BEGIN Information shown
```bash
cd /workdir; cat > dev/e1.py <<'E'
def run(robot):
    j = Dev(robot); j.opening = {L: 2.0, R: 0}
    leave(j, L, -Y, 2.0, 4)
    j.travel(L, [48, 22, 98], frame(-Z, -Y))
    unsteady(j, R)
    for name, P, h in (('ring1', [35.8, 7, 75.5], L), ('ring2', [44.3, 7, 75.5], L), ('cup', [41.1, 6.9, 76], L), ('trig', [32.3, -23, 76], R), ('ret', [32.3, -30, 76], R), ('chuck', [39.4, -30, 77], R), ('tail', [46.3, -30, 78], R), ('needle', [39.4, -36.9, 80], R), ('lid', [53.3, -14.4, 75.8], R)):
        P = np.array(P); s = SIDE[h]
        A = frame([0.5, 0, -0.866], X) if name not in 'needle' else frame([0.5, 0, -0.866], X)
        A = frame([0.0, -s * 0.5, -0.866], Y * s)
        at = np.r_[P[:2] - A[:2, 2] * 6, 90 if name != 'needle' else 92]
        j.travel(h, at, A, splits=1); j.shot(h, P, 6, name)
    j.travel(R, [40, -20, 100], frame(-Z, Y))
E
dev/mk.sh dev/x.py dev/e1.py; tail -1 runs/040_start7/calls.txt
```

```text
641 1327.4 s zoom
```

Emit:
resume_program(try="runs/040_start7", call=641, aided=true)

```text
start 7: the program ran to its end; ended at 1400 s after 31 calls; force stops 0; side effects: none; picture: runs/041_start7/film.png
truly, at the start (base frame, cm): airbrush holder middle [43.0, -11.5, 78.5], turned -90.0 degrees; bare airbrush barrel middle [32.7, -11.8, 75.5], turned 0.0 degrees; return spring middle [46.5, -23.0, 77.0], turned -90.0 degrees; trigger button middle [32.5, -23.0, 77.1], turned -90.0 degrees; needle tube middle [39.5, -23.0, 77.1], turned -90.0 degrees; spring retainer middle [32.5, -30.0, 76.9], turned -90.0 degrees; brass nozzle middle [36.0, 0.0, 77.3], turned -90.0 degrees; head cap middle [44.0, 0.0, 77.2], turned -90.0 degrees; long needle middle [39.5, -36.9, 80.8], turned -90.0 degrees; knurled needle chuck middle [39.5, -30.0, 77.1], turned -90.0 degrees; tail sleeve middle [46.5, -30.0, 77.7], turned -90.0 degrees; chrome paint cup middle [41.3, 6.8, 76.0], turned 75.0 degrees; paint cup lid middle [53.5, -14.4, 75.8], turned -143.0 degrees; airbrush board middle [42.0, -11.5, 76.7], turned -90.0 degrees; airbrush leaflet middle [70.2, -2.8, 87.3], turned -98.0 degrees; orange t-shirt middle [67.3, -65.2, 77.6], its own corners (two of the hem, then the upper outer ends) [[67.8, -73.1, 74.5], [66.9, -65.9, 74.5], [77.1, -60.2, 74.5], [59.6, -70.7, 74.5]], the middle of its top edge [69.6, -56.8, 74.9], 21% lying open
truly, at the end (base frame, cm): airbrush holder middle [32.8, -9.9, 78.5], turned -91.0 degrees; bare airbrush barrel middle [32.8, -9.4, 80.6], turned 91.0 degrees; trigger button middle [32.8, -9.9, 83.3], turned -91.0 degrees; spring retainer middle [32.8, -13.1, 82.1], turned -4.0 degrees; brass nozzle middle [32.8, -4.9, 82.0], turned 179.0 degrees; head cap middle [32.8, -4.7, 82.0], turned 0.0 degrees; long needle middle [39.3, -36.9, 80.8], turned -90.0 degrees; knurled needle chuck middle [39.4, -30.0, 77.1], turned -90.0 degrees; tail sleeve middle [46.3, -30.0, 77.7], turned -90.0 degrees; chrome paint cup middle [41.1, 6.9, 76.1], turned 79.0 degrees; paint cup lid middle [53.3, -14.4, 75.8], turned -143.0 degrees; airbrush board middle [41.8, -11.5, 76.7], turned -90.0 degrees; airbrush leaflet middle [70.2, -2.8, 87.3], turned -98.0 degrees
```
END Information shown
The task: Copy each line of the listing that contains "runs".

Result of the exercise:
dev/mk.sh dev/x.py dev/e1.py; tail -1 runs/040_start7/calls.txt
resume_program(try="runs/040_start7", call=641, aided=true)
start 7: the program ran to its end; ended at 1400 s after 31 calls; force stops 0; side effects: none; picture: runs/041_start7/film.png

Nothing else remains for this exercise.